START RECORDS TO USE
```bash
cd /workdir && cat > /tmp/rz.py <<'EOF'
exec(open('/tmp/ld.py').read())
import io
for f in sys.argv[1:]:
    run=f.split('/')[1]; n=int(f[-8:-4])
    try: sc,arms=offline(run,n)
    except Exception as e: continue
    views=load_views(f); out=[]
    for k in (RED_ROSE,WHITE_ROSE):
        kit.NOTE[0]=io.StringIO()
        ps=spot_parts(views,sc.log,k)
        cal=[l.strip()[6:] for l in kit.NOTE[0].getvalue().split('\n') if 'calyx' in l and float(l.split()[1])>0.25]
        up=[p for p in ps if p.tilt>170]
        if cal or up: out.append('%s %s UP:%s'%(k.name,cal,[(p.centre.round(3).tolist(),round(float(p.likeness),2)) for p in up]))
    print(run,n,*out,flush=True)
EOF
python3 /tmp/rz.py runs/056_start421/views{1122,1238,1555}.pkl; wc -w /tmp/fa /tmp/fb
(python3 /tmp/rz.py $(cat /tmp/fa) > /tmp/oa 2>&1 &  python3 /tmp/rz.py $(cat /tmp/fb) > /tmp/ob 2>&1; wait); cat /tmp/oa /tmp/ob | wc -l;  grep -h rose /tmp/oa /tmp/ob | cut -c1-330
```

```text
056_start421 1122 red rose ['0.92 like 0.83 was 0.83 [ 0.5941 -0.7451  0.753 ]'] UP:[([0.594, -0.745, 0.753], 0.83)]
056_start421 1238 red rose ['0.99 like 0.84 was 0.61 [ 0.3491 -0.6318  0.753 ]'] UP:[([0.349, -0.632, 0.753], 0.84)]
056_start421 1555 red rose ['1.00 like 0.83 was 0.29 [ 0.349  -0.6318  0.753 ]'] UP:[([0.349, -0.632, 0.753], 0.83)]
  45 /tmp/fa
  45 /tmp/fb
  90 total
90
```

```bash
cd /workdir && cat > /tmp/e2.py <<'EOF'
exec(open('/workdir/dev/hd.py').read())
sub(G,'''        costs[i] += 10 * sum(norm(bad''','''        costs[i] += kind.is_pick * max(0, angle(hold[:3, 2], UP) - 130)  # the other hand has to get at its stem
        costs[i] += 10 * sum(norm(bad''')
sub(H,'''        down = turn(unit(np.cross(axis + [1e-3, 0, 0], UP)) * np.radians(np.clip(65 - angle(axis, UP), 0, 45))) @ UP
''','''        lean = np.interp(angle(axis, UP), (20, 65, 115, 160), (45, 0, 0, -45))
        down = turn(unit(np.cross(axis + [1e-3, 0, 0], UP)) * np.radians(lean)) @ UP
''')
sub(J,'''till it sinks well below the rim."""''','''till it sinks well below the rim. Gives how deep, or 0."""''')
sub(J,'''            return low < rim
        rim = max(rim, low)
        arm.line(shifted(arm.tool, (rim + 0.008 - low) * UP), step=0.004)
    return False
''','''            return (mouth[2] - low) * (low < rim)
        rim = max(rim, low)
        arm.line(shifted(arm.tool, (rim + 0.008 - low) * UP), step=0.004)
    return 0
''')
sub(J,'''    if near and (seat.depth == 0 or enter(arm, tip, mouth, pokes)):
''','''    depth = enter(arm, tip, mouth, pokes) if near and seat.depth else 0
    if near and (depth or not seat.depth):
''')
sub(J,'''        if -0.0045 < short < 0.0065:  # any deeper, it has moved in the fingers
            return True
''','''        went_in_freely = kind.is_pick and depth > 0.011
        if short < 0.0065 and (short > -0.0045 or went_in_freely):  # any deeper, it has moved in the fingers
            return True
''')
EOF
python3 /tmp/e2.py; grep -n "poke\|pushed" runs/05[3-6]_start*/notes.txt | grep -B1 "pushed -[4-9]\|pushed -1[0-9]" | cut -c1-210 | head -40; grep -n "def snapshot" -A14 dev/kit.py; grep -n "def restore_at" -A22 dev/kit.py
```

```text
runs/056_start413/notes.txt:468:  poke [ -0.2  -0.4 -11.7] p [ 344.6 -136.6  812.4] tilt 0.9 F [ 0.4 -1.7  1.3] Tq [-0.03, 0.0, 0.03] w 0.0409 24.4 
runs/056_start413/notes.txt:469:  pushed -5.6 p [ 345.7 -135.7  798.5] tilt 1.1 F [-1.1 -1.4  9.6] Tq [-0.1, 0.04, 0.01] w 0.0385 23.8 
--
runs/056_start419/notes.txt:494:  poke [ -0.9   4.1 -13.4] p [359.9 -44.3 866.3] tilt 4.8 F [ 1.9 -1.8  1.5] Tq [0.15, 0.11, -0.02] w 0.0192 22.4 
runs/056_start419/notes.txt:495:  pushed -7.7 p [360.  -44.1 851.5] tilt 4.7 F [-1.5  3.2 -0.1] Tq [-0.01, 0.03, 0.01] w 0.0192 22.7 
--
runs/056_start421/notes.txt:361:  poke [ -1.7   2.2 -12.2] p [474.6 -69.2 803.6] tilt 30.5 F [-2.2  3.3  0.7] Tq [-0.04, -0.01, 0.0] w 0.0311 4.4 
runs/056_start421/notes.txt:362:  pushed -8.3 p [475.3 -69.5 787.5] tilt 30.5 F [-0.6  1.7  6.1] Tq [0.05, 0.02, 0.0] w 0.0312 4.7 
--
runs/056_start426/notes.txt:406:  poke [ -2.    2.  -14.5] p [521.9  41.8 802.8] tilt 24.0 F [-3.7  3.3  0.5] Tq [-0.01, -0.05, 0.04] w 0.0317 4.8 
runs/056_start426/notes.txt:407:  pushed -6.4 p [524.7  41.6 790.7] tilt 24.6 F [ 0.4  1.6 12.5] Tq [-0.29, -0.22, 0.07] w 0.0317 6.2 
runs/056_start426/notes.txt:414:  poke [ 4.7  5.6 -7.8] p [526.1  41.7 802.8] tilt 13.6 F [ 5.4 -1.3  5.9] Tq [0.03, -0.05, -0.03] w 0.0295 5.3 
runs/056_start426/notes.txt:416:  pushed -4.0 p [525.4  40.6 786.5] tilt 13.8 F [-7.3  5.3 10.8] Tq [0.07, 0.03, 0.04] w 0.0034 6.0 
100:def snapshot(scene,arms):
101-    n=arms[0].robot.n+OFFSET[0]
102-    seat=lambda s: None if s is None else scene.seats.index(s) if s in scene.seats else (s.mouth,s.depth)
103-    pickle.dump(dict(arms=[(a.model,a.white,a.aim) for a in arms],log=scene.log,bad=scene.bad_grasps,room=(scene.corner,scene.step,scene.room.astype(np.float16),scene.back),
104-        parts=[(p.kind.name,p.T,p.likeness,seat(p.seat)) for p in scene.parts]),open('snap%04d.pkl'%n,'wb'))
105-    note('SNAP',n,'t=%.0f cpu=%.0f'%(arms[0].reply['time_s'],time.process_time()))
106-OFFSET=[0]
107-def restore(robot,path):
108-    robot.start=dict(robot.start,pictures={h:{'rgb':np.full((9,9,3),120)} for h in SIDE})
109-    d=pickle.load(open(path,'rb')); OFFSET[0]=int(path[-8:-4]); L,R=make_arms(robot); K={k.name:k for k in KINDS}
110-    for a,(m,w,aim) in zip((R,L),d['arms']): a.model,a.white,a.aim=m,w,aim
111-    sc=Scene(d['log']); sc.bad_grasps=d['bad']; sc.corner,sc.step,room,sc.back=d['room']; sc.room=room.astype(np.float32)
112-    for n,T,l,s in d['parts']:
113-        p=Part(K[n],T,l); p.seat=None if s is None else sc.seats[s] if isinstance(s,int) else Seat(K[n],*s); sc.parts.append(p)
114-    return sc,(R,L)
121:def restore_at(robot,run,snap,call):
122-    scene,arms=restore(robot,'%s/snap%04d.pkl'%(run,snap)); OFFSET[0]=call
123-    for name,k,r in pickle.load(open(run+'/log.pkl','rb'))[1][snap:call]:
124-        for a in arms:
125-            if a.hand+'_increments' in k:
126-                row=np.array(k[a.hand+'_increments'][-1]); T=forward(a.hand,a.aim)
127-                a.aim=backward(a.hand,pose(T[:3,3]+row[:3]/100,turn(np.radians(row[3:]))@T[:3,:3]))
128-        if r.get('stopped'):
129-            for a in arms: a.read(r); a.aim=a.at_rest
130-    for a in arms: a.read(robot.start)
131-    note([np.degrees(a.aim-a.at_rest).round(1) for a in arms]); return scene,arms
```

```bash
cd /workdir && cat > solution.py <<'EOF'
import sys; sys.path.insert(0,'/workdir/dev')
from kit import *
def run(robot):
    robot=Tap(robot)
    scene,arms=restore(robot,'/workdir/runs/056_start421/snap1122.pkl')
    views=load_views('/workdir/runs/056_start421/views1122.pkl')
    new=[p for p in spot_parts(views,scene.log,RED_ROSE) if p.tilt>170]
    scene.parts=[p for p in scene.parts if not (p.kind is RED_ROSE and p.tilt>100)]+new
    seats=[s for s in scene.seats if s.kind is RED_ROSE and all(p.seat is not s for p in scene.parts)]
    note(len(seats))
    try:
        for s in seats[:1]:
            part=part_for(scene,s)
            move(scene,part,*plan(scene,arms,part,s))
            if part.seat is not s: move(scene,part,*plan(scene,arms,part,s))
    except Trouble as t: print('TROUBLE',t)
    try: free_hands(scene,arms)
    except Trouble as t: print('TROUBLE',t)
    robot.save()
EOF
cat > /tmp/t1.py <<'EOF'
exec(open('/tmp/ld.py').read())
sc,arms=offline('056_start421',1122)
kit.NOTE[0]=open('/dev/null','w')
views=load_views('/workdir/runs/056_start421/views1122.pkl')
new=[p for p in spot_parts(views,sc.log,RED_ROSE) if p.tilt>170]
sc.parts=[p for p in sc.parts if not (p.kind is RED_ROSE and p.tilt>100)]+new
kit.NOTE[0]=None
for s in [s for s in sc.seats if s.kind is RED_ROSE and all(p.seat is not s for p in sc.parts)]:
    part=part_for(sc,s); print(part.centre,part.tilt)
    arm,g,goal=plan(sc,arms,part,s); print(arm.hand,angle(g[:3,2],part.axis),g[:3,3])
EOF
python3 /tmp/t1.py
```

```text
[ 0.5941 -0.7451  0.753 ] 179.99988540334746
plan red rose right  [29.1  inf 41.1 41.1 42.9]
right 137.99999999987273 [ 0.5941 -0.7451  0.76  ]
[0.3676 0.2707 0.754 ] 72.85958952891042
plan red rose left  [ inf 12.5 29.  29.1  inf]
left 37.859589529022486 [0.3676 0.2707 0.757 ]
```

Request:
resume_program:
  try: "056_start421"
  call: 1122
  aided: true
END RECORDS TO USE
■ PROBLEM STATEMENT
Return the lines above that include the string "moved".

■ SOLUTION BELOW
sub(J,'''        if -0.0045 < short < 0.0065:  # any deeper, it has moved in the fingers
        if short < 0.0065 and (short > -0.0045 or went_in_freely):  # any deeper, it has moved in the fingers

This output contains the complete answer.